I don't know. It's just something I wrote quickly. I'll go crit someone else now.

slpntrx5
12-30-2004, 09:43 PM
This is pretty good not the best ive seen however. But i still loved it! I really need some crits on my song. Its on the 1st or 2nd page and its called "hows this song?"

italic zero
12-30-2004, 09:47 PM
...I hope it isn't the best you've seen :eek:

Do I?

Yeah, what.

italic zero
01-02-2005, 09:22 PM
bump

italic zero
01-03-2005, 08:40 AM
bump

italic zero
01-03-2005, 08:17 PM
bump

italic zero
01-04-2005, 02:18 PM
bump

morrissey
01-04-2005, 02:27 PM
I will crit this later, just please stop bumping your thread. At least come up with original disguses ;).

italic zero
01-05-2005, 03:57 PM
I was setting a record.

slpntrx5
01-05-2005, 04:22 PM
i dont get it whats bump mean?

morrissey
01-05-2005, 04:24 PM
i dont get it whats bump mean?
exactly that.

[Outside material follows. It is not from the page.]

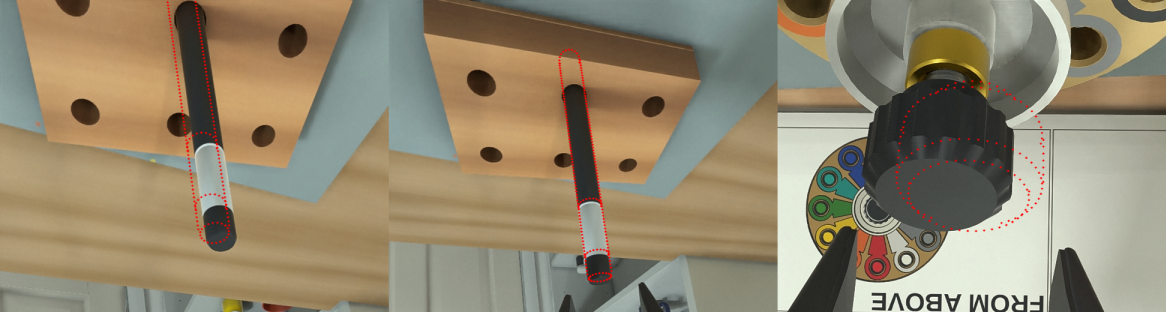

Bumping a thread to a higher position on the page.

Rock_Out_Dudes
01-05-2005, 04:51 PM
I've written a lot of stuff in the year or so since I last was here, this is my latest.


it’s a risk i’m not willing to hold
and draw into
this ambiguity - it’s better now

it would be a decent measure
to keep this name away from me
envisioned in each tiny pall
set aside with each broken fall

not a real talent for denial
just a sideshow on a sideways stair
not a real effort for reprisal
just keep someone busy
who knows the symptom
who knows the cause?

a long dark braid tucked
to the side
perhaps taken for granted
not another stolen face
not another
easy to use disgrace

it would be a decent measure
to keep this name away from me
imprinted on every taste
a pain to remember

incentive on each pill i take
an
inventive ant state

I don't know. It's just something I wrote quickly. I'll go crit someone else now.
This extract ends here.